NCT number NCT00965458
Other study ID # DAIT ITN045AI
Secondary ID
Status Terminated
Phase Phase 2
First received August 22, 2009
Last updated June 12, 2017
Start date March 2011
Est. completion date April 2014

Study information

Verified date June 2017
Source National Institute of Allergy and Infectious Diseases (NIAID)
Contact n/a
Is FDA regulated No
Health authority
Study type Interventional

Clinical Trial Summary

The purpose of this trial is to test whether a drug called alefacept will slow or halt destruction of the beta cells in the pancreas. If the destruction of the beta cells is stopped, the patients might be able to produce insulin on their own longer, which could stop or slow the progression of their type 1 diabetes.

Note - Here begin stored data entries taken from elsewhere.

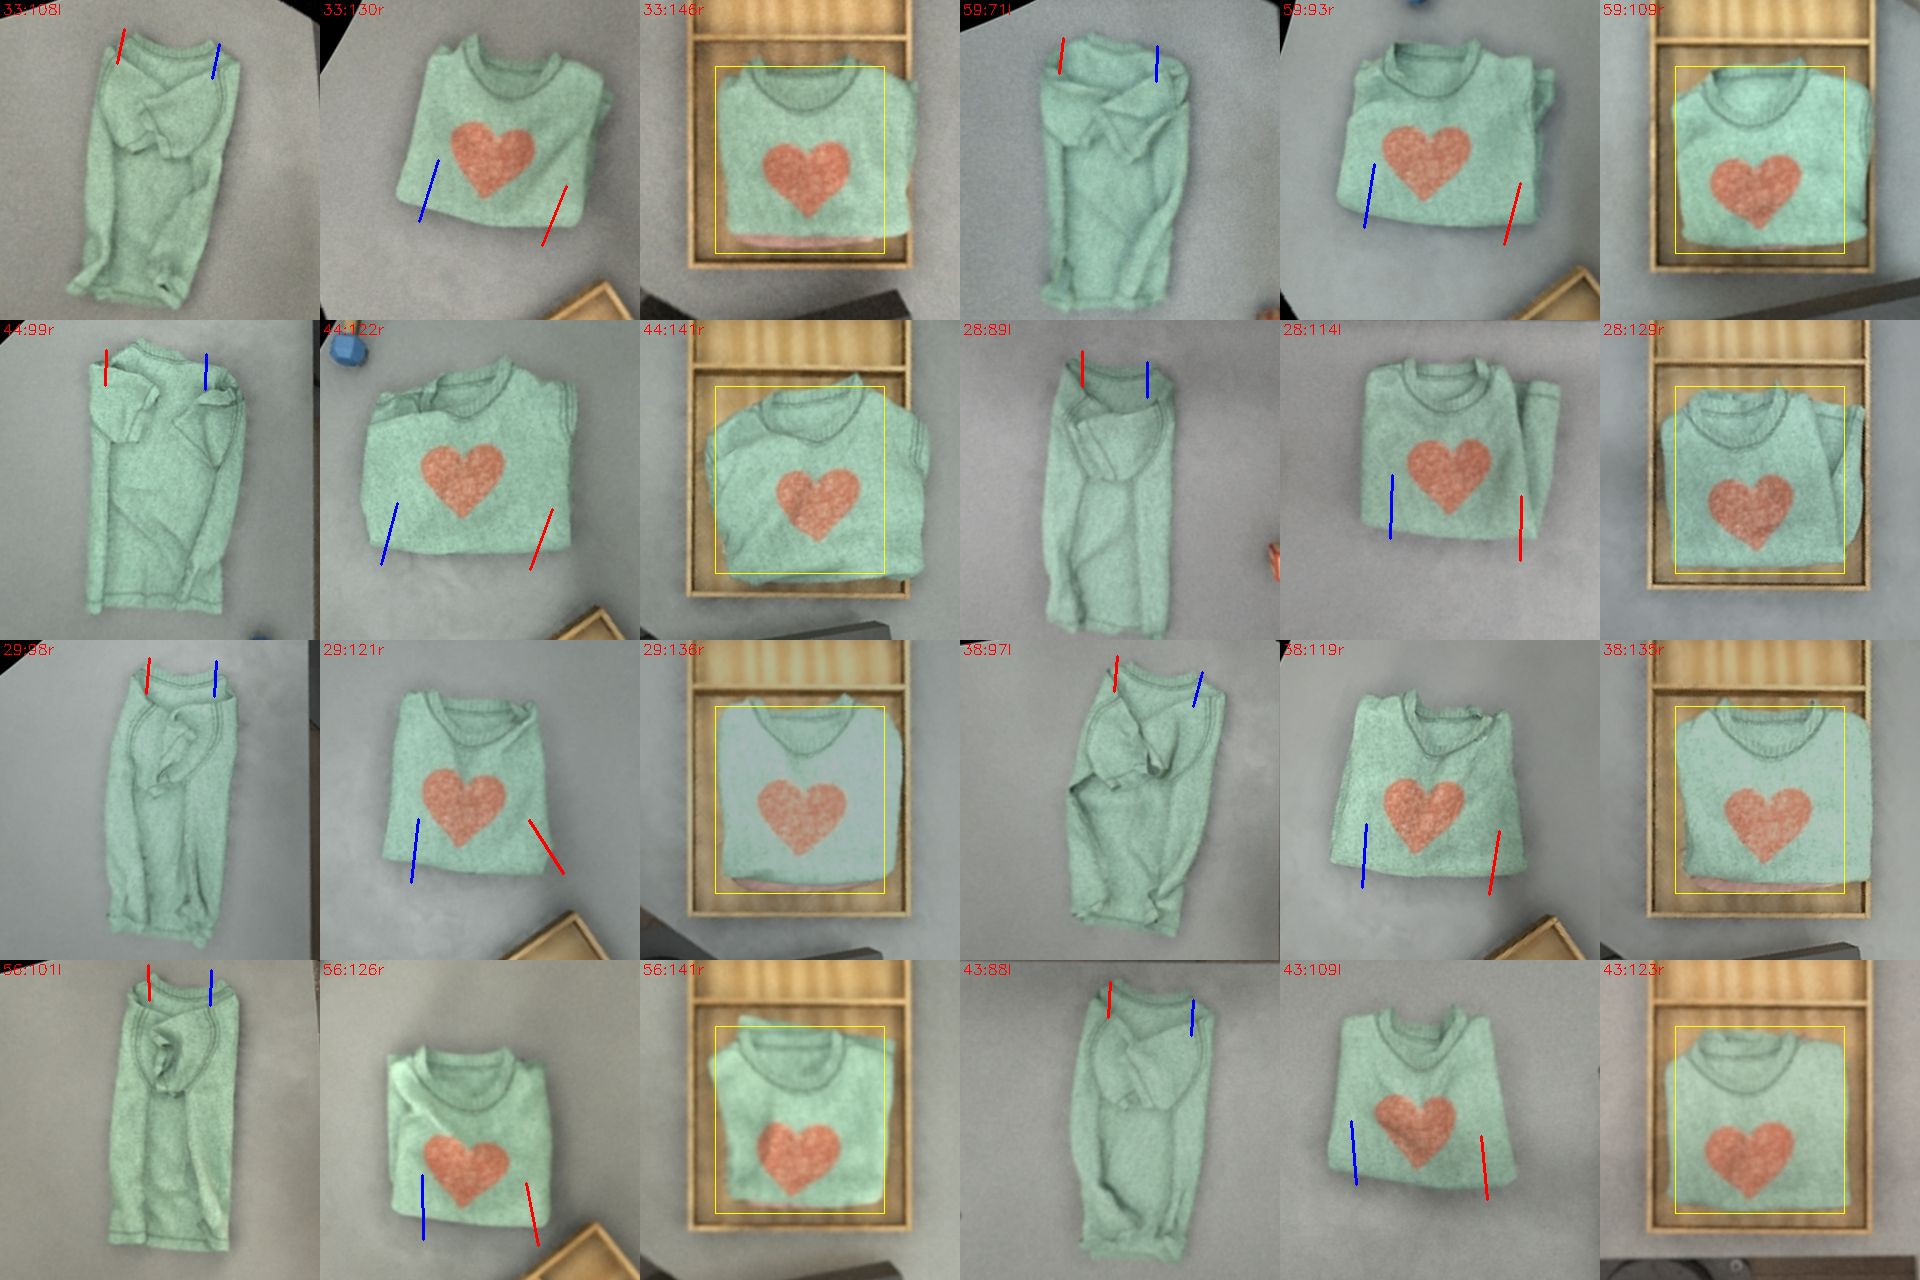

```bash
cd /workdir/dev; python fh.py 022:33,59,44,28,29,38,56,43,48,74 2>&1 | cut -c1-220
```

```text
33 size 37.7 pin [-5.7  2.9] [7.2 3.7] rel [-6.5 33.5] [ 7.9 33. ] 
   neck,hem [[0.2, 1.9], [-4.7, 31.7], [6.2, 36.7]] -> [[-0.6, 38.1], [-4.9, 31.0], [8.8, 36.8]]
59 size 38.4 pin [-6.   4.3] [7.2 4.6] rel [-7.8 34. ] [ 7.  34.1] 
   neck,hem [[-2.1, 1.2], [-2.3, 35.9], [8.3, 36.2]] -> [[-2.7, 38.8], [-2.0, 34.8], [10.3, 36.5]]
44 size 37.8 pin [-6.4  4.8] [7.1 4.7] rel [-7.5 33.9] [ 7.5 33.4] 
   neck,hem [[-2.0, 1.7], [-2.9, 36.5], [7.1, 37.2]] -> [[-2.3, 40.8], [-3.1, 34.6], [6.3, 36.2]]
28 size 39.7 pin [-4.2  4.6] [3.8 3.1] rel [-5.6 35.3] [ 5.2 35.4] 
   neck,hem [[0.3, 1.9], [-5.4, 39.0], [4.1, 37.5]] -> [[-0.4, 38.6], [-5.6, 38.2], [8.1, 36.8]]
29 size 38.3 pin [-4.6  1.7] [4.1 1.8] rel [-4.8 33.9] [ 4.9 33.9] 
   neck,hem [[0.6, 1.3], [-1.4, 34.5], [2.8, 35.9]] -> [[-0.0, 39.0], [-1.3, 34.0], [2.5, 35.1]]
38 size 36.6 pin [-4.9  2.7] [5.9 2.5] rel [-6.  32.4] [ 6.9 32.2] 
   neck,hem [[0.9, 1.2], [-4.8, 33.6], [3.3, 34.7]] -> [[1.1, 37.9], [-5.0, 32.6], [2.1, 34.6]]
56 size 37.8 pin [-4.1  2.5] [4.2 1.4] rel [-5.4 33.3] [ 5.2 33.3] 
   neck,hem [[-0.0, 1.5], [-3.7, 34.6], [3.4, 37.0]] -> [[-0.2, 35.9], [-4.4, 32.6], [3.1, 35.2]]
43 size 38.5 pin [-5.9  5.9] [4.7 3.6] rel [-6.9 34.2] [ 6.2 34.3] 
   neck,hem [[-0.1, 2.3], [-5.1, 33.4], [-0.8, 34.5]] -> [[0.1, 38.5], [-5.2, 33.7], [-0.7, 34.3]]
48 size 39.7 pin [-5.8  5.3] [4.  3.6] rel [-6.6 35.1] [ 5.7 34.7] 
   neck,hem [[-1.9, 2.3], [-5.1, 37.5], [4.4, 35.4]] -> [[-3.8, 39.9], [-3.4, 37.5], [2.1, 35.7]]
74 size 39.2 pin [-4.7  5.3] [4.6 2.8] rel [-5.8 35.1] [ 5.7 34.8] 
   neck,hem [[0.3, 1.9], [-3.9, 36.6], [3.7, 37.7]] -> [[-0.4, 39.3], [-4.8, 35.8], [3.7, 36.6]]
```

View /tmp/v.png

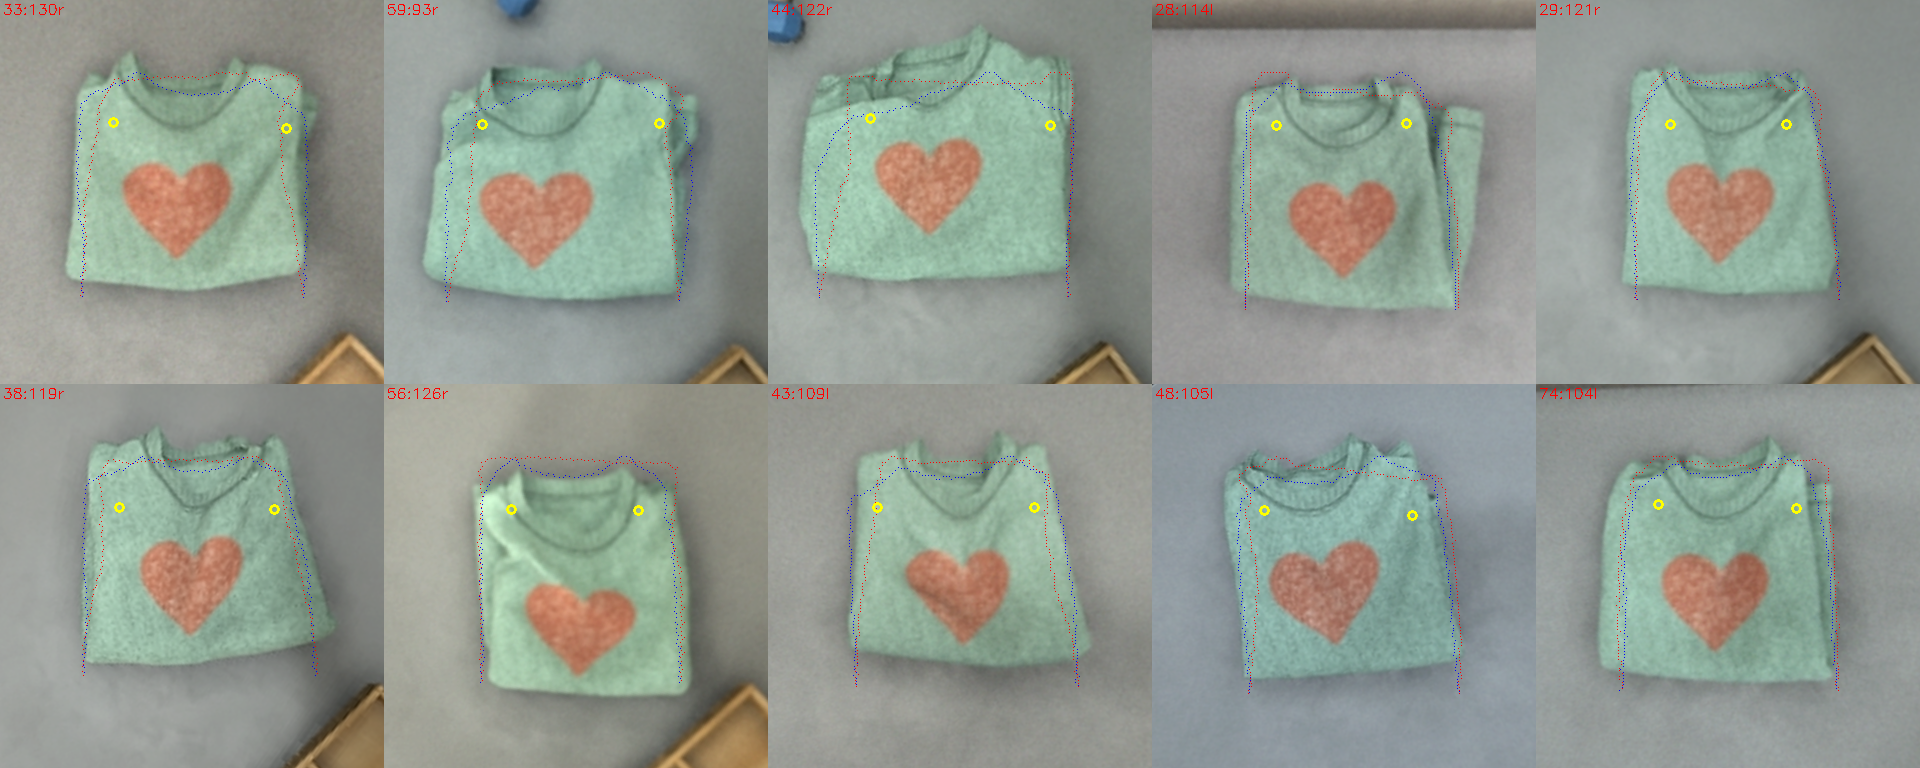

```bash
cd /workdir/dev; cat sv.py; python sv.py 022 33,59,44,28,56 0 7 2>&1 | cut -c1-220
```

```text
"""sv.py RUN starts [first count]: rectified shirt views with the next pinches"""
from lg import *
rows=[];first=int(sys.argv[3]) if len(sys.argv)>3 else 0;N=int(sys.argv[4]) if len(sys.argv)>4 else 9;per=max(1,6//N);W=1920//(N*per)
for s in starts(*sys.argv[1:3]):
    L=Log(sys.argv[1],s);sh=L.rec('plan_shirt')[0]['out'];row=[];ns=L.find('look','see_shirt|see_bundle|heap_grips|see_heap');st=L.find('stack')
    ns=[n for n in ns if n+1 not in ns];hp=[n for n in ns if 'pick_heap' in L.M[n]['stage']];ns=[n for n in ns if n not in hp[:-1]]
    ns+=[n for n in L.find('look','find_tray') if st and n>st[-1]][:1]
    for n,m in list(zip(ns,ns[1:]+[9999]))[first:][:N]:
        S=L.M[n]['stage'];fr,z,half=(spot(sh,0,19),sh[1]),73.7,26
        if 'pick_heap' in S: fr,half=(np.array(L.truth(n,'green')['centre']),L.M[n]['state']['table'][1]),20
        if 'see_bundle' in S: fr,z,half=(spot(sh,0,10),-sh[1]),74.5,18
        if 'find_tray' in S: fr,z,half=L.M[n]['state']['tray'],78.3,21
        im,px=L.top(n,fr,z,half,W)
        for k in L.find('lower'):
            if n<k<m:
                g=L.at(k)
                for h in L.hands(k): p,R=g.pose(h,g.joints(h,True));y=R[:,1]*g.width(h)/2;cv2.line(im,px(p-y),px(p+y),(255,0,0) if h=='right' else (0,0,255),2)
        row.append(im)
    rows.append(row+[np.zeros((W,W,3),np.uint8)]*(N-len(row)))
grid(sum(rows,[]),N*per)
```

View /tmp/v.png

This is a multi-center prospective, placebo-controlled, double-blind and randomized trial to investigate the ability of alefacept to protect residual beta cells from ongoing autoimmune destruction in adolescents and young adults with newly diagnosed Type 1 Diabetes Mellitus (T1DM).


Description:

T1DM is an autoimmune disease that can emerge suddenly, causing dependence on insulin for life. This means that the immune system (the part of your body that helps fight infections) mistakenly attacks the cells in the pancreas that produce insulin (beta cells). As beta cells are destroyed, one's ability to produce insulin is decreased. Insulin helps keep blood glucose (sugar) levels normal.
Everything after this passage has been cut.